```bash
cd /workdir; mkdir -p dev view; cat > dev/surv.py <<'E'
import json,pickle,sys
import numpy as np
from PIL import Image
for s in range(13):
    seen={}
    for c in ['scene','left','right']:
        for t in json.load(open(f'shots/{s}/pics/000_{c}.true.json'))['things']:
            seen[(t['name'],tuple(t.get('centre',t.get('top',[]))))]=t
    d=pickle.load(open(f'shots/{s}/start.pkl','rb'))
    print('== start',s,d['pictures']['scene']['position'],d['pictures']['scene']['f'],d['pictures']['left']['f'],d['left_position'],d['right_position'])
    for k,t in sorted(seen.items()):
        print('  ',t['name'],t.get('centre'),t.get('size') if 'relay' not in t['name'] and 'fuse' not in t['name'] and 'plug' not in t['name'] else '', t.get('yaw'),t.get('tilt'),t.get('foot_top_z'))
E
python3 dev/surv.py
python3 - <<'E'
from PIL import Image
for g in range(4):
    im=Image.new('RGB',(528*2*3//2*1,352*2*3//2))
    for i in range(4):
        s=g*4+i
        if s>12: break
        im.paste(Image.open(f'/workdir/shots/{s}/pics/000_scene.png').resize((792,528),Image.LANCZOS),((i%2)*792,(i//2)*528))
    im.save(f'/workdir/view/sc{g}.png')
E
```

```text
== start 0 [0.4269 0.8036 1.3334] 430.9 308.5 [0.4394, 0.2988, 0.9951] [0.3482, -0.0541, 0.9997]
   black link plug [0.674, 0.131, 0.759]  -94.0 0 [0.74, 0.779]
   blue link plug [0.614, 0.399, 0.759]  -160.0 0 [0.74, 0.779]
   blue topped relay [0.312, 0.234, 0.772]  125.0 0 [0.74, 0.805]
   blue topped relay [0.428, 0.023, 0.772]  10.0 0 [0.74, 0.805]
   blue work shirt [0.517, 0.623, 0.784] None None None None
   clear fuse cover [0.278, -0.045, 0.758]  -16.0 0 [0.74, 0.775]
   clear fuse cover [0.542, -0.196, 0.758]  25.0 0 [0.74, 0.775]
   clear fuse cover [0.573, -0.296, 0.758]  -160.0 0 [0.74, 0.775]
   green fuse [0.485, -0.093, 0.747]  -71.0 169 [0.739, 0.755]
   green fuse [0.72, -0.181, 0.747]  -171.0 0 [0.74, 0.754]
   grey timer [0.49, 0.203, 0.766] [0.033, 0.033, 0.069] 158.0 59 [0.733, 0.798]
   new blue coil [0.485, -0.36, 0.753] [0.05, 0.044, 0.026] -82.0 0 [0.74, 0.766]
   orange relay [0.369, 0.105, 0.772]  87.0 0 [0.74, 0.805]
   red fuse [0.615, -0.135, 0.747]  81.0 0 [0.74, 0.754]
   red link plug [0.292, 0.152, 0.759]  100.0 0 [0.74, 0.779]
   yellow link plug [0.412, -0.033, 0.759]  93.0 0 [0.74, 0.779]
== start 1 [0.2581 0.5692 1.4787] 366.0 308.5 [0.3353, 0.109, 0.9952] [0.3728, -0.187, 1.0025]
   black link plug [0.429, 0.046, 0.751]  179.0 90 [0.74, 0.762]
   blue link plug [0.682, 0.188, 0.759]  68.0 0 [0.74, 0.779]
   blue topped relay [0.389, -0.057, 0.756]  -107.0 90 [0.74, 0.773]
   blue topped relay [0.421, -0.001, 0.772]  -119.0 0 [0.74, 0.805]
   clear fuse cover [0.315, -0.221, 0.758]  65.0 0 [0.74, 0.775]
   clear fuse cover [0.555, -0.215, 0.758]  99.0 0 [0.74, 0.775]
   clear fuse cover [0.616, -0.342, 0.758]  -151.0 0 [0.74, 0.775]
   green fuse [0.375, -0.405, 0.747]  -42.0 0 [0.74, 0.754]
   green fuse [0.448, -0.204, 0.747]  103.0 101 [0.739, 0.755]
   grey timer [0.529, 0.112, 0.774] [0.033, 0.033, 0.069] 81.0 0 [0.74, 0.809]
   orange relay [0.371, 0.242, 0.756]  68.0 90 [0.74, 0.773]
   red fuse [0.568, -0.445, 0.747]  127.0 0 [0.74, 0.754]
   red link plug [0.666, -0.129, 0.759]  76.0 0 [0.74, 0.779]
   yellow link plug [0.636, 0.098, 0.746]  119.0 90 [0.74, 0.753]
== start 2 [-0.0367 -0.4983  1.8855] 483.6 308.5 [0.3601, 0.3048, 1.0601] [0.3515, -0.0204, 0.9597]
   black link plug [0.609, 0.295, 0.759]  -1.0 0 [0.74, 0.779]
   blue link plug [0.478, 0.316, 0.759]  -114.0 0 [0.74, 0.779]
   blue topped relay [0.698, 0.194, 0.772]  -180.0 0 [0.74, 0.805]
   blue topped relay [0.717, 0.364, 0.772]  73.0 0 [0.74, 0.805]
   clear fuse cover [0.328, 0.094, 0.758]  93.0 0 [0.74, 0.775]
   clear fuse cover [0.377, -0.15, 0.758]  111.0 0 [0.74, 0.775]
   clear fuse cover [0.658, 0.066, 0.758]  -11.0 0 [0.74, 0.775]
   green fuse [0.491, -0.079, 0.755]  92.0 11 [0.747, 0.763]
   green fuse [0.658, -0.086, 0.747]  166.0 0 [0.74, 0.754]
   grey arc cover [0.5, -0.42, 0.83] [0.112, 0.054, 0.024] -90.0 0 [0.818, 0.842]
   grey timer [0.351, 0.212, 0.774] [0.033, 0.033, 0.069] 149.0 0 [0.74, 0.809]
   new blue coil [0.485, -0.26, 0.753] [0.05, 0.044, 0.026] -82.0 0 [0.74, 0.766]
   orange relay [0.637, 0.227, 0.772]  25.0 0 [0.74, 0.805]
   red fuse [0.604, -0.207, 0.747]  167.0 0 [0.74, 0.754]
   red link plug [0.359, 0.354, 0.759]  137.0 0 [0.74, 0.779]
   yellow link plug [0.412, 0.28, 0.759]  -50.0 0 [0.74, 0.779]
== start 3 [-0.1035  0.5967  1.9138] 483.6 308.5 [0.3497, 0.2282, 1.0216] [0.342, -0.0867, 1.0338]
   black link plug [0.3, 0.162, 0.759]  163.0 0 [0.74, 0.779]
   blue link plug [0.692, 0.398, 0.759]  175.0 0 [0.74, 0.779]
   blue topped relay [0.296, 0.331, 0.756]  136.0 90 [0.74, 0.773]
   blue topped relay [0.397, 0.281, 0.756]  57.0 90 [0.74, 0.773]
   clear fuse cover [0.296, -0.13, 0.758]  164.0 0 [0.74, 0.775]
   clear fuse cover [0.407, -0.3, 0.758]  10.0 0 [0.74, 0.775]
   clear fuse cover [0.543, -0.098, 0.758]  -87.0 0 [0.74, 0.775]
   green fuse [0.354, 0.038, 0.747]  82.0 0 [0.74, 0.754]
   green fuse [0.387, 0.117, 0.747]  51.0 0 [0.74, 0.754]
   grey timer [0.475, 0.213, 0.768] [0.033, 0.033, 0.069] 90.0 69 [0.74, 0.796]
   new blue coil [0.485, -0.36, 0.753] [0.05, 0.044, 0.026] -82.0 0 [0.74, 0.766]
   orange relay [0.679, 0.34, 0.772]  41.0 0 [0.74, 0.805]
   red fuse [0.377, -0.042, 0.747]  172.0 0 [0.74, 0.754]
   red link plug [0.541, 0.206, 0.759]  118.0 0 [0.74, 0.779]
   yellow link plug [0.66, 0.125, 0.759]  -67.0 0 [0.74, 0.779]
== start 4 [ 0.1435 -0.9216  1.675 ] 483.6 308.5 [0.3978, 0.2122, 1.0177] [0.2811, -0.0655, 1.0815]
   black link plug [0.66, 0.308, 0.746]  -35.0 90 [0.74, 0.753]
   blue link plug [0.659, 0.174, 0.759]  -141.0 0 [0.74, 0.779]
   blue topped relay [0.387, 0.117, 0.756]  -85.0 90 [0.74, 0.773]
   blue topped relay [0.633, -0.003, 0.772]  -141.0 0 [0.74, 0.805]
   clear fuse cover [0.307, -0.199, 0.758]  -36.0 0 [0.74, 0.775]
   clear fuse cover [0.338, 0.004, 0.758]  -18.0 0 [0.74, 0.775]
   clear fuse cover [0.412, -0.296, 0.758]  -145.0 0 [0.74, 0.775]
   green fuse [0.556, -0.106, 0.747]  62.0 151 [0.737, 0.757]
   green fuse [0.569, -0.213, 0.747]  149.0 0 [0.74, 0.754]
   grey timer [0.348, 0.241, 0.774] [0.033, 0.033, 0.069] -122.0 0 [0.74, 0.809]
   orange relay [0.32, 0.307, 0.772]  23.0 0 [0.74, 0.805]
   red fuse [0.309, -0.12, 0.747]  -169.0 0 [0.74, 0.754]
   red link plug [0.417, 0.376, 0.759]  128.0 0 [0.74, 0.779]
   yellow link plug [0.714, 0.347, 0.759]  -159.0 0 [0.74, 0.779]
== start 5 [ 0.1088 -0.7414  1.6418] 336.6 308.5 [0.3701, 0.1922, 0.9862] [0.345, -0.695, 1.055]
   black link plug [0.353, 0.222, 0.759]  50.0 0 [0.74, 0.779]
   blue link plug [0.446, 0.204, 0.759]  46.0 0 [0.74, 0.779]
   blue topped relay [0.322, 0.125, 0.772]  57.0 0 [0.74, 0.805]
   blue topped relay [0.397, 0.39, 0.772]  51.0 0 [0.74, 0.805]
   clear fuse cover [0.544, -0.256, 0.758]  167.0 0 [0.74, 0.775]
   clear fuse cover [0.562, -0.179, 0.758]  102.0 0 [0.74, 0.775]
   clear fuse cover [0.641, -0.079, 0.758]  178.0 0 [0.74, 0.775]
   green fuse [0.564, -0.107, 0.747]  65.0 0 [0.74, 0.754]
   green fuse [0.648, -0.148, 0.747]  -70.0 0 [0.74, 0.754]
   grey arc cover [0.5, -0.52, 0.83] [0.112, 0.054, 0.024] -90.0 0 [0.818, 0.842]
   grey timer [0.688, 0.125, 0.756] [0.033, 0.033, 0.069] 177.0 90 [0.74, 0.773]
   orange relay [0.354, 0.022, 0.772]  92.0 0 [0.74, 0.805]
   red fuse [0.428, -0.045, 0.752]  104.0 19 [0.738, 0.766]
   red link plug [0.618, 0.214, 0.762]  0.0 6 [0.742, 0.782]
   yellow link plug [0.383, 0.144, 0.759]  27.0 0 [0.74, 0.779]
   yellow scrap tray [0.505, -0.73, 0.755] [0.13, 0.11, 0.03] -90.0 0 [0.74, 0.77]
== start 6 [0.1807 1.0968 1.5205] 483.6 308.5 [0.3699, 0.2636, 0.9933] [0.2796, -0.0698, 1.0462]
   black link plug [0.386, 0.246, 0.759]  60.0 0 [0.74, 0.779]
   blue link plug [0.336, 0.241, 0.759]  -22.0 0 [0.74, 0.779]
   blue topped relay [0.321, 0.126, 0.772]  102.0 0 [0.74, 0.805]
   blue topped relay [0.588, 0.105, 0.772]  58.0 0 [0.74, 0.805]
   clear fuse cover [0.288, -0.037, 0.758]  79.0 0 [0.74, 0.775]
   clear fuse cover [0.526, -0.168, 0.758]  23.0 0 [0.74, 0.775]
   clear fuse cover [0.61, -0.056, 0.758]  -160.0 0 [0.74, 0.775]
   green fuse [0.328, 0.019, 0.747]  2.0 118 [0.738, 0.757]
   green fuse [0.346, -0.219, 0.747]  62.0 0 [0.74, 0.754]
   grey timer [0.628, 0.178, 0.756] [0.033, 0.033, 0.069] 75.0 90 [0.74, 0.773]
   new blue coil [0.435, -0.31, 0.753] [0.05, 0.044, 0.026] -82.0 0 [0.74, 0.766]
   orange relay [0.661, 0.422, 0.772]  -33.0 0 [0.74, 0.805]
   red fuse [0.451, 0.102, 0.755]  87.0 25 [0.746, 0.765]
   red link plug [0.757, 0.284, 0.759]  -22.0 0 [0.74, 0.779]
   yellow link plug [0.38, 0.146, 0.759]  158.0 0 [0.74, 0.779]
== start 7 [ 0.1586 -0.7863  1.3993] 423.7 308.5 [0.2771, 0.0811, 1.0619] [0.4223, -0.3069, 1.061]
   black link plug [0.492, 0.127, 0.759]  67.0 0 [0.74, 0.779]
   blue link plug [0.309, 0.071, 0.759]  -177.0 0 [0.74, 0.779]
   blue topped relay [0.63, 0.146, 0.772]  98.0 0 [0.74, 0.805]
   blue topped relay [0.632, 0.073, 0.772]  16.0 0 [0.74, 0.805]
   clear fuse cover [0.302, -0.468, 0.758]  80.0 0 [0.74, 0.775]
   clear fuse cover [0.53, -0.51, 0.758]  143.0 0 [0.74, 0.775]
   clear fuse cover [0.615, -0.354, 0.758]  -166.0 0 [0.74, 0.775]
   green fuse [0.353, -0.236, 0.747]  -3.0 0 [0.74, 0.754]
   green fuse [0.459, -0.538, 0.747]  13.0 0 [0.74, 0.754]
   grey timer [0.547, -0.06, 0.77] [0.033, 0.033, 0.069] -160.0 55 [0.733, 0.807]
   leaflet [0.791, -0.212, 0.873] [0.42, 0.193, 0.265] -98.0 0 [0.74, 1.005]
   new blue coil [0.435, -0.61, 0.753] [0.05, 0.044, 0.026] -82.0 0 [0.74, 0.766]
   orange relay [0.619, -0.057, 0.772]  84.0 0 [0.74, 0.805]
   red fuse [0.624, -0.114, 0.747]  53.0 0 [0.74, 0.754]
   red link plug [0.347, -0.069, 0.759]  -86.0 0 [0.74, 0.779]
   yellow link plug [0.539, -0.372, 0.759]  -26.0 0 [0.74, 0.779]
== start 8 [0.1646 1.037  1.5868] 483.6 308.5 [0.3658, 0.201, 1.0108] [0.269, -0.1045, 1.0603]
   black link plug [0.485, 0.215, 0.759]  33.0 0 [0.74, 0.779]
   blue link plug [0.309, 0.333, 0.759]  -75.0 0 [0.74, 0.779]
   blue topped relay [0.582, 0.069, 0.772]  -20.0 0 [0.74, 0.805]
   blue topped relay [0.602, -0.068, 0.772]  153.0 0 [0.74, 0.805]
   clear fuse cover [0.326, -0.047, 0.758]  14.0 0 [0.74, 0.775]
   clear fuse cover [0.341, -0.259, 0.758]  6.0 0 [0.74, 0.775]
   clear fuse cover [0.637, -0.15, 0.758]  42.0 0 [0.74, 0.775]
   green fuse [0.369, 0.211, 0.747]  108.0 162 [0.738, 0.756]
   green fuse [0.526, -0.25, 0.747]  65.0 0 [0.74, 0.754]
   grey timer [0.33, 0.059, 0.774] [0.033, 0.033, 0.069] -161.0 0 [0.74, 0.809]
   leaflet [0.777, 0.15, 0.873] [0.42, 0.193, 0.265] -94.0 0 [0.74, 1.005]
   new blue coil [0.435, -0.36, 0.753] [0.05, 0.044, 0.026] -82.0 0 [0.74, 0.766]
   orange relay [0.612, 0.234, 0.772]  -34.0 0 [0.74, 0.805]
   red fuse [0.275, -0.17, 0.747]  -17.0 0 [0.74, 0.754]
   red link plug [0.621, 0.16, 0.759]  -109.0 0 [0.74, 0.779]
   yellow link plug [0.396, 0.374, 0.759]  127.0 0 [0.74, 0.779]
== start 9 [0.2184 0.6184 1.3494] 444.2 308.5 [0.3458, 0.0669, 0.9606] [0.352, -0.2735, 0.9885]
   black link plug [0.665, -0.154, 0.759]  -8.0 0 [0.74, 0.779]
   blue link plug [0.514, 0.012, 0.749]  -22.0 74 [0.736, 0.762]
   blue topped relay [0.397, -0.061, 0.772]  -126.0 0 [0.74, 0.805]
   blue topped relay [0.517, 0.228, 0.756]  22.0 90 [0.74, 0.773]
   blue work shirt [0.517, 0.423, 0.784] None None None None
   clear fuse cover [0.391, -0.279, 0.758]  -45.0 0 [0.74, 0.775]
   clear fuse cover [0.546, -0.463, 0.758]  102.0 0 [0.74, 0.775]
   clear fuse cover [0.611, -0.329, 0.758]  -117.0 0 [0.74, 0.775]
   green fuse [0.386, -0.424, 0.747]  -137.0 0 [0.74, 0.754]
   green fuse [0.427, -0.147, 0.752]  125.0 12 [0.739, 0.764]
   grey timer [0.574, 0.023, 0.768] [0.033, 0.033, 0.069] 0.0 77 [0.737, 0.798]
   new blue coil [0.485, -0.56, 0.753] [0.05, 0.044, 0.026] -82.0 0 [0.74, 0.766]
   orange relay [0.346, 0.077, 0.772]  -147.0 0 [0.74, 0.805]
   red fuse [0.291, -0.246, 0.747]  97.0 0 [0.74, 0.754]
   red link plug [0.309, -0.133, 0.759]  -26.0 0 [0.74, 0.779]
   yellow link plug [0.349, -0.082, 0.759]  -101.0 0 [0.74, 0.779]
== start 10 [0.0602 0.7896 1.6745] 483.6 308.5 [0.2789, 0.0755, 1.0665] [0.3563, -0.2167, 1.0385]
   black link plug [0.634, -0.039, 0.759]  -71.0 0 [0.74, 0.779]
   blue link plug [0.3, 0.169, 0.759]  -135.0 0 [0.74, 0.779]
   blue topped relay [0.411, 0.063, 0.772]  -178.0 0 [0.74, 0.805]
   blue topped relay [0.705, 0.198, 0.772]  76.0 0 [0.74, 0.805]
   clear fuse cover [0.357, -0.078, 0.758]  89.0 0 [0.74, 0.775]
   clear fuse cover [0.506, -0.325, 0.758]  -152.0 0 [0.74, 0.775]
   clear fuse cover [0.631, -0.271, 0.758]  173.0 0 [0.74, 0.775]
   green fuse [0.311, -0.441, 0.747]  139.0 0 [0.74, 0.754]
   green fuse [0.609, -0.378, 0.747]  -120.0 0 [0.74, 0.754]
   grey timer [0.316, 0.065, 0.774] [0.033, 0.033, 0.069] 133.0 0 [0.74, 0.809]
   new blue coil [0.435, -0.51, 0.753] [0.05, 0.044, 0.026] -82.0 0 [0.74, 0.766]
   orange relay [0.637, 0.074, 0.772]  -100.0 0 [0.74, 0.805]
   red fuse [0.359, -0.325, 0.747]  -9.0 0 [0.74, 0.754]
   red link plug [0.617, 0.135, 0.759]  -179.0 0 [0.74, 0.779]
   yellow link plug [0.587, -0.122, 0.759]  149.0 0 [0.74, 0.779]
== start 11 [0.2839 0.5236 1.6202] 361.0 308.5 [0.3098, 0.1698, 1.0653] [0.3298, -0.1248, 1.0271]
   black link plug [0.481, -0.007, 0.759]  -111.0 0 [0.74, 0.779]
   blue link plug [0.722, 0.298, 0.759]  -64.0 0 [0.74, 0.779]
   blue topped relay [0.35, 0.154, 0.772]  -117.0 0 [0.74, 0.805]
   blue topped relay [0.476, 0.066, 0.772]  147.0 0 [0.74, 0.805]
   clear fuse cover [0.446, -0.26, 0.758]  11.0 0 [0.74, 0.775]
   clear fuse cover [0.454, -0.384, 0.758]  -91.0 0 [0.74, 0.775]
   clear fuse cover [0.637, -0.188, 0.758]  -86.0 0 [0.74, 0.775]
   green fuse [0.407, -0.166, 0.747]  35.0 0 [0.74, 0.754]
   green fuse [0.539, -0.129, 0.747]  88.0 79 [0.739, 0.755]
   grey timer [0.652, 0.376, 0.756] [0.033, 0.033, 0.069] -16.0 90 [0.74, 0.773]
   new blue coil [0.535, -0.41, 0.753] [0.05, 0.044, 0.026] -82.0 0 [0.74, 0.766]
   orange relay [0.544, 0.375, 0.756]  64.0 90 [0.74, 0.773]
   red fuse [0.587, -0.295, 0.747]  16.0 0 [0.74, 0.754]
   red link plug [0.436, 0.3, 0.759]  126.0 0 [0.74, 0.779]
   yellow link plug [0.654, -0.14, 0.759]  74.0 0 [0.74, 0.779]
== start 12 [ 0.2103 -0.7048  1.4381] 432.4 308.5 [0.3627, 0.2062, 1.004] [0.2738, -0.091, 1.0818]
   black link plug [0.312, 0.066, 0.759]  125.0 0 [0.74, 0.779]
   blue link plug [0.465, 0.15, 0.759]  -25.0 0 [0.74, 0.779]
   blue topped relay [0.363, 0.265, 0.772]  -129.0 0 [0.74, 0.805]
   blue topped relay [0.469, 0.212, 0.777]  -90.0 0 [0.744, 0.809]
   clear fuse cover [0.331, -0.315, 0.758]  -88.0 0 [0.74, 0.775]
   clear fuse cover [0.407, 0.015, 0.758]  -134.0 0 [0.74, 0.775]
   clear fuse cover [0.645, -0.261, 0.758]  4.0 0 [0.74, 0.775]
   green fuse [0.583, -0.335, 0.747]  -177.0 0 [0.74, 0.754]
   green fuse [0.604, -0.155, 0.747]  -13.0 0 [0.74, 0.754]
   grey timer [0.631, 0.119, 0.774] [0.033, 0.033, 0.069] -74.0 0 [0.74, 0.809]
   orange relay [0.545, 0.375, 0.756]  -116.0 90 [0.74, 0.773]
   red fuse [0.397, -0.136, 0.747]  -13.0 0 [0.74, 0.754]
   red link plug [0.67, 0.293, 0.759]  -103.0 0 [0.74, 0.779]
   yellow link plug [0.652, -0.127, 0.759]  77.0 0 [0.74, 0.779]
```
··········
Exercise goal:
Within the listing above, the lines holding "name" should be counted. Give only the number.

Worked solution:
2